Porque NIS2 no consiste solo en evitar sanciones. Consiste en operar mejor:

  • Toma de decisiones basada en riesgos reales 
  • Minimización del impacto de los incidentes 
  • Refuerzo de la confianza de las partes interesadas 
  • Mayor resiliencia operativa 

En este contexto, muchas organizaciones están recurriendo ahora a proveedores de servicios gestionados, o MSP, y a partners especializados. No solo para recibir apoyo, sino como una forma de operar una seguridad continua, algo que no siempre es sostenible internamente.

Convertir la presión en estrategia

NIS2 representa un cambio de paradigma: la ciberseguridad ya no es un gasto reactivo, sino una capacidad estratégica fundamental.

Las organizaciones más avanzadas ya están actuando mediante:

  • La incorporación del riesgo digital en la planificación estratégica 
  • La priorización de inversiones con impacto real en la continuidad del negocio  
  • La maduración de la gestión de riesgos de terceros, o TPRM, y la supervisión de proveedores 
  • La alineación entre seguridad, cumplimiento y objetivos de negocio  
  • En última instancia, NIS2 no va de qué herramientas tienes. Va de cómo operas.

Pasar a la acción

La brecha sigue siendo evidente.

Solo el 14% de las organizaciones afectadas se considera plenamente preparado para NIS2, mientras que la gran mayoría continúa operando con capacidades solo parciales.

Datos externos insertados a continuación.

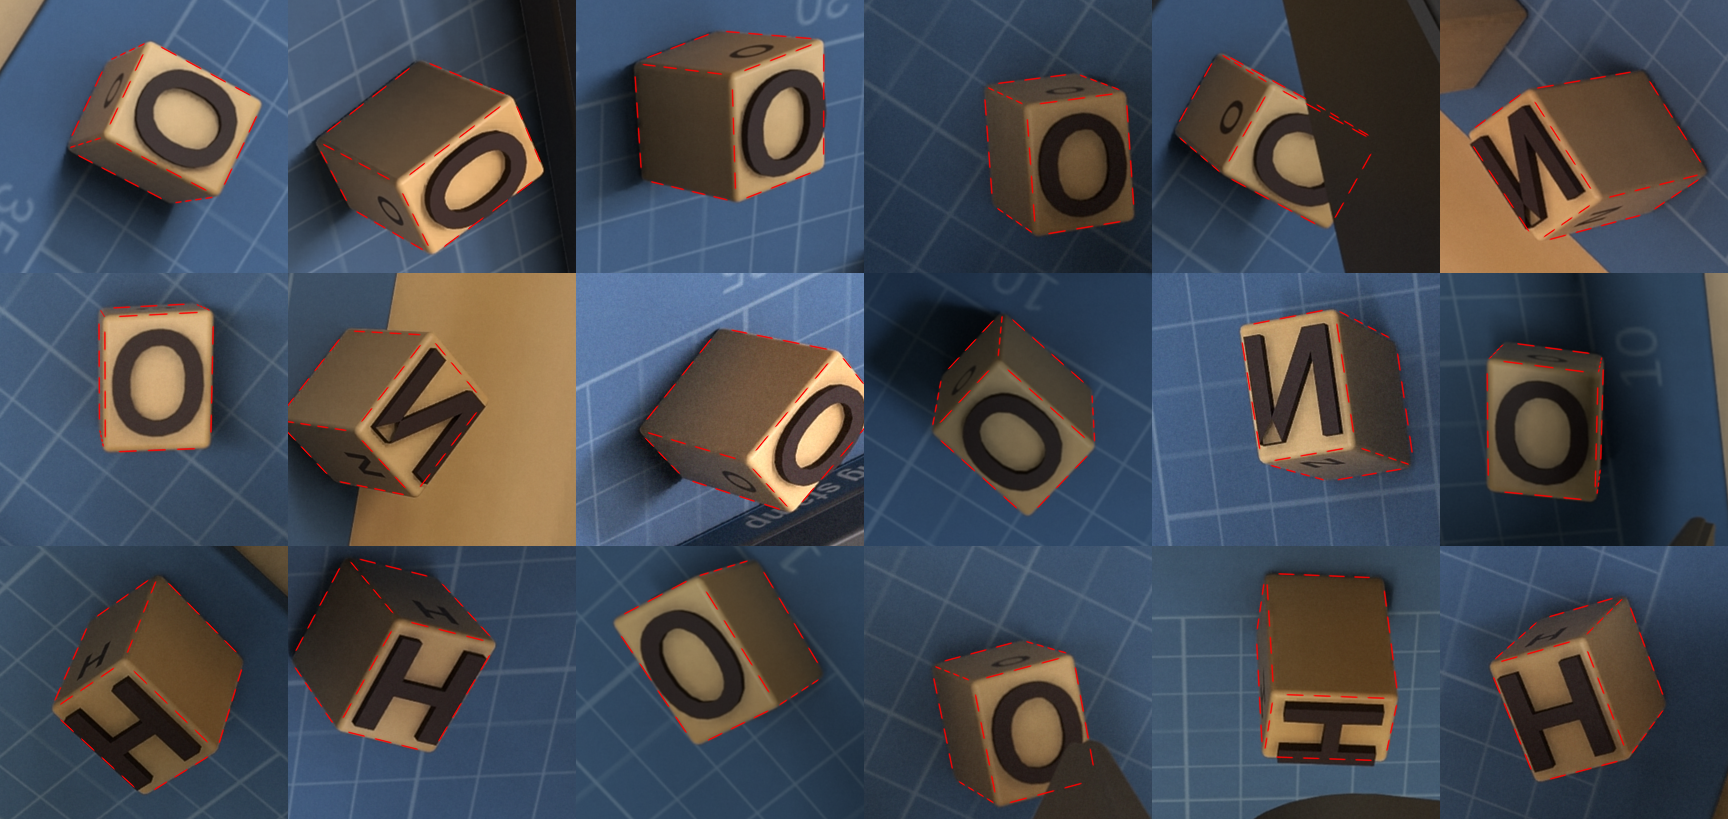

En este contexto, lo parcial ya no es suficiente.

Algunos pasos clave:

  • Evaluar el nivel actual de cumplimiento frente a los requisitos de NIS2 
  • Identificar brechas de capacidad, no solo carencias en las políticas 
  • Revisar la estructura de gobernanza y el papel de la alta dirección en la ciberseguridad 
  • Reforzar la detección y respuesta ante incidentes 
  • Analizar los riesgos en la cadena de suministro 
  • Establecer protocolos claros de comunicación y notificación de incidentes 

NIS2 no es solo una obligación regulatoria. Es un claro indicador de hacia dónde está evolucionando la nueva realidad corporativa: estándares más altos, mayor supervisión y cero margen para la improvisación.

Las organizaciones que actúen ahora no solo evitarán sanciones. Operarán mejor. Crecerán con mayor confianza.

Y cuando llegue el momento, estarán preparadas para demostrarlo.